Пятая мата

22
18
20
22
24
26
28
30

Здесь, у пруда, с какой-то торопливой готовностью Федор отдается прошлому. Воспоминания о жене, о том, что было их недолгой согласной жизнью, настолько овладевают им, что он совершенно забывает о Марине. Мертвая Лидия стойко защищает свою честь.

Долги и тягостны для Федора эти неуютные осенние вечера, когда сердце в сумятице чувств и когда голову ломят самые беспорядочные мысли.

А днями-то много легче. Он на людях, а потом работа, и всегда рядом Марина. Знать бы, чем приглянулся он ей? Мужик как мужик, ничего в нем такого, что бы в глаза кидалось.

Открыто звала к себе Марина, и, затаенно, он боялся этого смелого ее вызова. Как готовно она оказывала ему всяческие знаки внимания! Мелкие подчас, они неизъяснимо волновали его. Вчера, скажем, нашла, что на ватнике Федора вот-вот оборвется пуговица. И тут же, на ферме, заново пришила ее. Он сидел в углу, сидел притихшим мальчишкой, доярки с пониманием смотрели на него и улыбались. А Марине хоть бы что! Ловко надкусила конец нитки и так мягко обласкала карими глазами, что у него захватило дух.

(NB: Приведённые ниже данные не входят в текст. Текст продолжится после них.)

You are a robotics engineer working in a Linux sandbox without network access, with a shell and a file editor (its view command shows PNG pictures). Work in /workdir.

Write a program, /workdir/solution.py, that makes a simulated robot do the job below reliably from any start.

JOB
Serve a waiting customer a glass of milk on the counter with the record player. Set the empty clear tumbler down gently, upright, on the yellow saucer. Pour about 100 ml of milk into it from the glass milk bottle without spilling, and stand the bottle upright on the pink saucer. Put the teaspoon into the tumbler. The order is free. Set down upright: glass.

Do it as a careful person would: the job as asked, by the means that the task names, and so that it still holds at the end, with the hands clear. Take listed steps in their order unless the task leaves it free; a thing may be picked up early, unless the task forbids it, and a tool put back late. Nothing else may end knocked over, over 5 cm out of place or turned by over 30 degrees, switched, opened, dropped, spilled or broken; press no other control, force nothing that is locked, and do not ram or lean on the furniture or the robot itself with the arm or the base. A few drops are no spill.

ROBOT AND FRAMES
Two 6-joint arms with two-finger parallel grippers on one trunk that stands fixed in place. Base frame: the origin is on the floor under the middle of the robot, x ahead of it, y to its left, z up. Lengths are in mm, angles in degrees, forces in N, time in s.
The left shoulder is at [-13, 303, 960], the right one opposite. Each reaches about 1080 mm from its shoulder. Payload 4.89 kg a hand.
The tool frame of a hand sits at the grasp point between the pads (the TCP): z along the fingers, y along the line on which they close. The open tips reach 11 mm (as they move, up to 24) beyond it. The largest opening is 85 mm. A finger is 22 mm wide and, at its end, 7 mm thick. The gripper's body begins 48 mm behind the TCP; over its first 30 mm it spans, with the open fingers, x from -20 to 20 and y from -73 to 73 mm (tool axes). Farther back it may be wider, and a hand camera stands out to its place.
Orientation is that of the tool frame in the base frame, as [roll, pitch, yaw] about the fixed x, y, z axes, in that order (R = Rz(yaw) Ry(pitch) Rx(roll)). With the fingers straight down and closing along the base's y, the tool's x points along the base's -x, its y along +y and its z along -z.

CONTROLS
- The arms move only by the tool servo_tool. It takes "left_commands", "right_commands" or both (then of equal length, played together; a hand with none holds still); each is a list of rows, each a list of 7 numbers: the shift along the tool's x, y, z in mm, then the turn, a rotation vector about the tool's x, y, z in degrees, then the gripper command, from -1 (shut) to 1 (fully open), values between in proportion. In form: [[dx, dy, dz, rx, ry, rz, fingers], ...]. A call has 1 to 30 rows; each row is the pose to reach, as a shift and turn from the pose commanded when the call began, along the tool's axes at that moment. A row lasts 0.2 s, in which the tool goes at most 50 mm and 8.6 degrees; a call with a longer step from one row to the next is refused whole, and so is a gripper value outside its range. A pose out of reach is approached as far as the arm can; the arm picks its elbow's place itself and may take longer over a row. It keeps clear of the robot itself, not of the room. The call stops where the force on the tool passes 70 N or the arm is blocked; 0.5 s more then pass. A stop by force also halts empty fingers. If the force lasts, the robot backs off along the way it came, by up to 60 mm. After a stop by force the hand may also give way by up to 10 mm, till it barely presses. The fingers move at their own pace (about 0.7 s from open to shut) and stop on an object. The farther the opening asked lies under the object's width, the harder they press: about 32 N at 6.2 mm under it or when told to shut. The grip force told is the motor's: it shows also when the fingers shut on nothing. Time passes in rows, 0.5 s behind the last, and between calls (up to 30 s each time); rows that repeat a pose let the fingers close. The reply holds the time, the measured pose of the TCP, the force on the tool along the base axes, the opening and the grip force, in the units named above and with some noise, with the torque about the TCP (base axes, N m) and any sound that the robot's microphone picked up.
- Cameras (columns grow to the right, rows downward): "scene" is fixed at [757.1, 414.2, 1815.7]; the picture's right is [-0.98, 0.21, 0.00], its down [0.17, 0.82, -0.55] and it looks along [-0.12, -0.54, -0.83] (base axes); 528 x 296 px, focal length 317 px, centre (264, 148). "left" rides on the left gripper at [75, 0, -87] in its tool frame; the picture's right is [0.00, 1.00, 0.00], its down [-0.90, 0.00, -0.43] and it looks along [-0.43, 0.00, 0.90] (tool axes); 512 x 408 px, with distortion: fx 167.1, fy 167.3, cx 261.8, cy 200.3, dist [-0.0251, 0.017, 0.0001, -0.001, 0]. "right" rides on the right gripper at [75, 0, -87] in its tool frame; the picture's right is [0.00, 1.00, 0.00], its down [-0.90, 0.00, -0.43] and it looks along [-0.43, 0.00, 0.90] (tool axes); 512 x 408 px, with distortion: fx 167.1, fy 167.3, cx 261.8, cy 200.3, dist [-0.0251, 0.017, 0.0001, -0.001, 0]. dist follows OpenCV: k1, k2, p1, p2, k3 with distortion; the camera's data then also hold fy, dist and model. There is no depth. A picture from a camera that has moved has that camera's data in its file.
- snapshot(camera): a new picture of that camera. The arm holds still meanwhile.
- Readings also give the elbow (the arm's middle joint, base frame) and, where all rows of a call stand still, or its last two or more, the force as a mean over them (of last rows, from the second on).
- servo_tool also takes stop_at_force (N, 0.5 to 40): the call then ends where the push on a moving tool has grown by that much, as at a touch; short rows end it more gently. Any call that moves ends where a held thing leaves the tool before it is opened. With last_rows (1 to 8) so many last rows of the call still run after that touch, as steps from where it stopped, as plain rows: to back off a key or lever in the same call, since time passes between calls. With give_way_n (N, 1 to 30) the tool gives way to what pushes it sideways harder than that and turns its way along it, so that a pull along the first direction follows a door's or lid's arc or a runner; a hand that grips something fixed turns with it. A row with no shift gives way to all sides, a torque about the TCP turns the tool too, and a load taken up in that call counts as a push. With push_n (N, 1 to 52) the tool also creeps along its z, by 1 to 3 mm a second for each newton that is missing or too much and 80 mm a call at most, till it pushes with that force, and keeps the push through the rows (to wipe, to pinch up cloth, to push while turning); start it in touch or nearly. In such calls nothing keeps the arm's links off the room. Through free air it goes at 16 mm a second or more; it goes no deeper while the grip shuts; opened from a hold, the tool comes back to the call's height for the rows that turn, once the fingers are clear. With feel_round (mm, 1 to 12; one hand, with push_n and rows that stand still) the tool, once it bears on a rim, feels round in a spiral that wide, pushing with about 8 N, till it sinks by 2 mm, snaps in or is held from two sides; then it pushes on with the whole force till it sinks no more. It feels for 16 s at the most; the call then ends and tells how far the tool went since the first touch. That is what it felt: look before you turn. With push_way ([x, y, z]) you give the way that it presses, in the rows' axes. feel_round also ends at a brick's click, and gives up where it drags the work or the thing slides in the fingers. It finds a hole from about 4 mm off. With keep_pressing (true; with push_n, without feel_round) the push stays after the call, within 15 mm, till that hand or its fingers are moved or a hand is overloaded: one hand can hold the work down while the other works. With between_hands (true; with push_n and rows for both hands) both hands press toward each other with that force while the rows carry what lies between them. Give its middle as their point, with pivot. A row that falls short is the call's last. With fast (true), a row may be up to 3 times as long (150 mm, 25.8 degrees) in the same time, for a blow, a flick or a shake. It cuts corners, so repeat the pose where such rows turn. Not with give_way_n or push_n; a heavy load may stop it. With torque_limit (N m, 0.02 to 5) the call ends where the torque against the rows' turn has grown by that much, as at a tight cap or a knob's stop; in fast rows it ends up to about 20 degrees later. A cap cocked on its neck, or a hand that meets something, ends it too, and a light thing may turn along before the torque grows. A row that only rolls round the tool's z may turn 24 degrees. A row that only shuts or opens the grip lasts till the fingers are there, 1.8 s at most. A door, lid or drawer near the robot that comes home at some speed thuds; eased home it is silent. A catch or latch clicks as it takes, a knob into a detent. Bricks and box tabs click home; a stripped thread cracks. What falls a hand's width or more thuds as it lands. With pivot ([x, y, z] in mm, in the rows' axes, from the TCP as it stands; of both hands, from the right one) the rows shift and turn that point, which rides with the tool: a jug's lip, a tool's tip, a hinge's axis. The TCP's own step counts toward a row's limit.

А часом позже, когда он возился с автопоилкой и когда в коровнике уже не было женщин, сказала ему:

— Для кого свет допоздна жгу, не понял ты, Федя?

Лениво жевали коровы сено, тихие слова Марины увязли в сыроватом тепле скотного двора.

Он не ответил, и Марина заговорила опять. Она стояла рядом, высокая, с открытой головой, и солнечные лучи золотили ее легкие неприбранные волосы.

— Мы оба вдовые, кто осудит? Не в наши годы, Феденька, заборы подпирать ночами. Приходи. А может, робеешь ты, а?

Она засмеялась тем легким домашним смехом, что он окончательно потерялся и опять не ответил ей.

После работы Федор не помнил, как вышел с фермы, не заметил, как заговорил с собой:

«А что… Явлюсь, да и посватаюсь честь честью. Марина из тех, с кем можно и жизнь вязать. Соблюдает себя, как женщина. Уважают ее люди. А что до него самого — третий год один. Жил чисто, память о Лидии ничем не пятнал. Дети у него… Так Марина знает, на что идет. Да Никита с Танюшкой, они какие? Их только приласкай, и отзовутся. И не ползунки, теперь-то уж подросли. Никите в школу на будущий год…»

Трудно Федору. Ведь он уже и так думал, что все эти его вечерние бдения под ветлами, эти бесконечные разговоры с Лидией — блажь, и ничего больше. Конечно, они от долгого одиночества, от давней тоски по женщине, по близкому человеку, которого так не хватает ему теперь.

Ночь стягивала на угоре свою шумную осеннюю темень. Ветер донес песню, всплески молодых голосов, и Федор опять вспомнил о Марине. Вон ее окна, и светятся они сейчас единственно для него…

Смялась песня, голоса раздались совсем близко. Федор встал с лавки и торопливо зашагал к дому, унося с собой все ту же жалость к себе за незадачливую жизнь и жалость к детям, которые наверняка заждались его в холодных нетопленых комнатах.

В своем переулке, в затишке, Федору стало лучше, он тем себя опять успокоил, что свято следует последнему наказу Лидии — не торопиться с выбором новой жены.

Полный недоумения, сбился в шаге, а потом и вовсе остановился у огородного прясла. И уж вконец озадачился, когда раздался заливистый смех Никиты и Танюшки. Федор громко, нарочито покашлял, не подавляя раздражения, жестко спросил:

— И до каких пор вы полуношничать собрались, а?

Ребятишки замолчали, было слышно, как обиженно зашмыгал носом Никита.